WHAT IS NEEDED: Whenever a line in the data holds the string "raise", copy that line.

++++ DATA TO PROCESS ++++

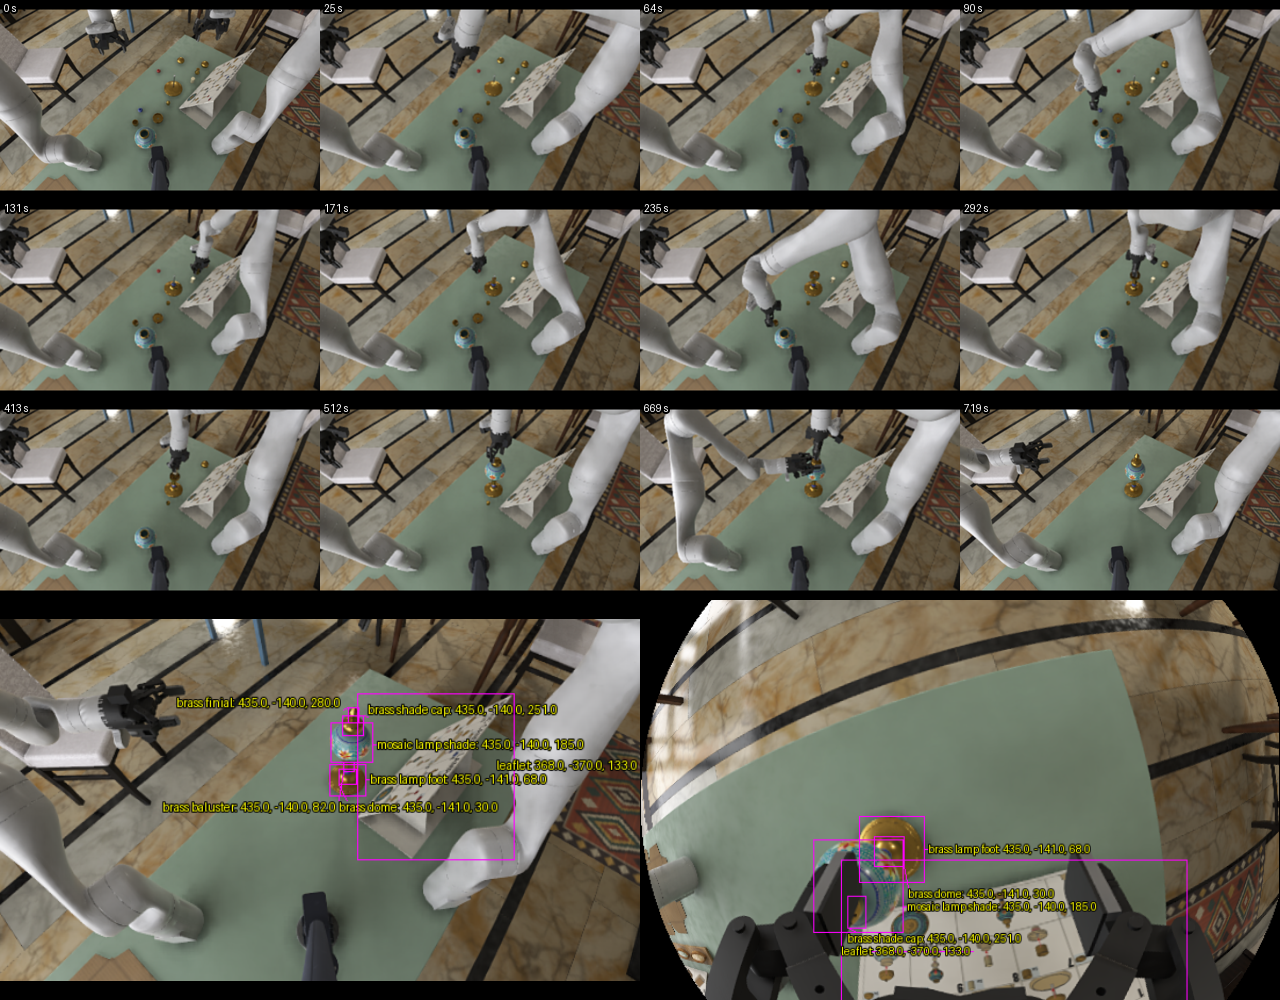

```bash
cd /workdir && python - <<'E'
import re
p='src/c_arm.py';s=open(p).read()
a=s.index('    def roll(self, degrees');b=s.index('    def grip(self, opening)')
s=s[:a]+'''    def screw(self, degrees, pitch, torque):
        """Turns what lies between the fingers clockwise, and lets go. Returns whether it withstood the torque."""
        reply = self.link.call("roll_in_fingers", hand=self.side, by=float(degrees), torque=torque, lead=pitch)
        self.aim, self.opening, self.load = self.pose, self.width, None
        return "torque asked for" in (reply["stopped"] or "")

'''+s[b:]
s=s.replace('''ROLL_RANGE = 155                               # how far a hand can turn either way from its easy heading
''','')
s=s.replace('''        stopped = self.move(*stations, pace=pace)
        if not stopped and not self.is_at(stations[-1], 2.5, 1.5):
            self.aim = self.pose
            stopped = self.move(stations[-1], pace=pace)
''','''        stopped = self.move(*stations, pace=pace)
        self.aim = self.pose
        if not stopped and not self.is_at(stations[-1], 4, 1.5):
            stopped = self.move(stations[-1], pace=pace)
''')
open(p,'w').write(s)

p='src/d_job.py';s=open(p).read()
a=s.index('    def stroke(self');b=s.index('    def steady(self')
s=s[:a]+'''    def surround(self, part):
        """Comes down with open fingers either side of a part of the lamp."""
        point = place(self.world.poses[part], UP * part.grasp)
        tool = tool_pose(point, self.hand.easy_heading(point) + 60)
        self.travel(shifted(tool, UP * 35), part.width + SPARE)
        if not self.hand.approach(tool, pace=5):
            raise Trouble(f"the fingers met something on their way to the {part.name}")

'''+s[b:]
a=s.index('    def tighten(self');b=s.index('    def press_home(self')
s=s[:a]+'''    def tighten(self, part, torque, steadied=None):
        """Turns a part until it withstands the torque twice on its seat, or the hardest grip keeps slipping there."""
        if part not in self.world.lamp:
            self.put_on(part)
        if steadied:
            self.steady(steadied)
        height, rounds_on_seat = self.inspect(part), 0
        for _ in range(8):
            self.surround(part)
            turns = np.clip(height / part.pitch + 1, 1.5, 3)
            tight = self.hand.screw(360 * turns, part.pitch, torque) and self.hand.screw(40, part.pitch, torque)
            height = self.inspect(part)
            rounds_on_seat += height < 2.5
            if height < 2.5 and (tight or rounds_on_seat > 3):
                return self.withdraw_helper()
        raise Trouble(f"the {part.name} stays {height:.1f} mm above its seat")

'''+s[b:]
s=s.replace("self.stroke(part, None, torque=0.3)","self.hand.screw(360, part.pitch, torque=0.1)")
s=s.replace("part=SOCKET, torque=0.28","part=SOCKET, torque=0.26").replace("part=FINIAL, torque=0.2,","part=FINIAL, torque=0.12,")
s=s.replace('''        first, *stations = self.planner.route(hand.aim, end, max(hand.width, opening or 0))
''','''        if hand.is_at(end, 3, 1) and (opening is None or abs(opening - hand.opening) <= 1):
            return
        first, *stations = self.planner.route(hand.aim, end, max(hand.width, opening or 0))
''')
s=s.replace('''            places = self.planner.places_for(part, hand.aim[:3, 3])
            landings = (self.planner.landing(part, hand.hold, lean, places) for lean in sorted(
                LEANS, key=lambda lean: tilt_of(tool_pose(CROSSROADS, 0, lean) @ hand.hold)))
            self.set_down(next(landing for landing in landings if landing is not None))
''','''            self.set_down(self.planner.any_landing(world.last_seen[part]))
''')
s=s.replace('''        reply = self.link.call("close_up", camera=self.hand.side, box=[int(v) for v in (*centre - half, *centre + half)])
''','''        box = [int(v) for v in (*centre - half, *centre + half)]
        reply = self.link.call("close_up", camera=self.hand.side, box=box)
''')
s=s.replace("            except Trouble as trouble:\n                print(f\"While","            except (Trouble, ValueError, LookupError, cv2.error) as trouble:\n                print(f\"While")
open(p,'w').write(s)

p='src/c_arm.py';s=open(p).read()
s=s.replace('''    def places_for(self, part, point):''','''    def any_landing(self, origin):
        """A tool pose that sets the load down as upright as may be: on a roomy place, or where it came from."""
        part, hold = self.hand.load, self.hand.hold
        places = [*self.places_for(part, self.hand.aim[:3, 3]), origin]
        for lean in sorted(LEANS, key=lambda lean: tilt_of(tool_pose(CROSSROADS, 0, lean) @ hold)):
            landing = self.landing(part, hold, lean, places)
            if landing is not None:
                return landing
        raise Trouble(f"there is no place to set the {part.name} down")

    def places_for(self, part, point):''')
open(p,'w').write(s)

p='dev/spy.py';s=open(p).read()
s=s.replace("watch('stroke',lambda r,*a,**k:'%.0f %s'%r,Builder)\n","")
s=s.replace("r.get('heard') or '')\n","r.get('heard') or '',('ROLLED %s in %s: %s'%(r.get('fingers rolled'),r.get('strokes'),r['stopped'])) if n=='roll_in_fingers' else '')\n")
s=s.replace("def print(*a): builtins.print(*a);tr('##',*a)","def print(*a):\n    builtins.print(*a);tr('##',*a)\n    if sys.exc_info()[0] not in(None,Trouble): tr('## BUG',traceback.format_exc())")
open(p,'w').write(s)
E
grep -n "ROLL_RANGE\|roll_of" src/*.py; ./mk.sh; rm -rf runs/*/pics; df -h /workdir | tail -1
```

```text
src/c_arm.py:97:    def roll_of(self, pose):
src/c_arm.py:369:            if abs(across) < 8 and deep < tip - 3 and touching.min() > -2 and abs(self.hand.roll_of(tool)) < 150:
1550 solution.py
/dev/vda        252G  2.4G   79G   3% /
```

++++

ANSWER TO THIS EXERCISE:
            raise Trouble(f"the fingers met something on their way to the {part.name}")
        raise Trouble(f"the {part.name} stays {height:.1f} mm above its seat")
        raise Trouble(f"there is no place to set the {part.name} down")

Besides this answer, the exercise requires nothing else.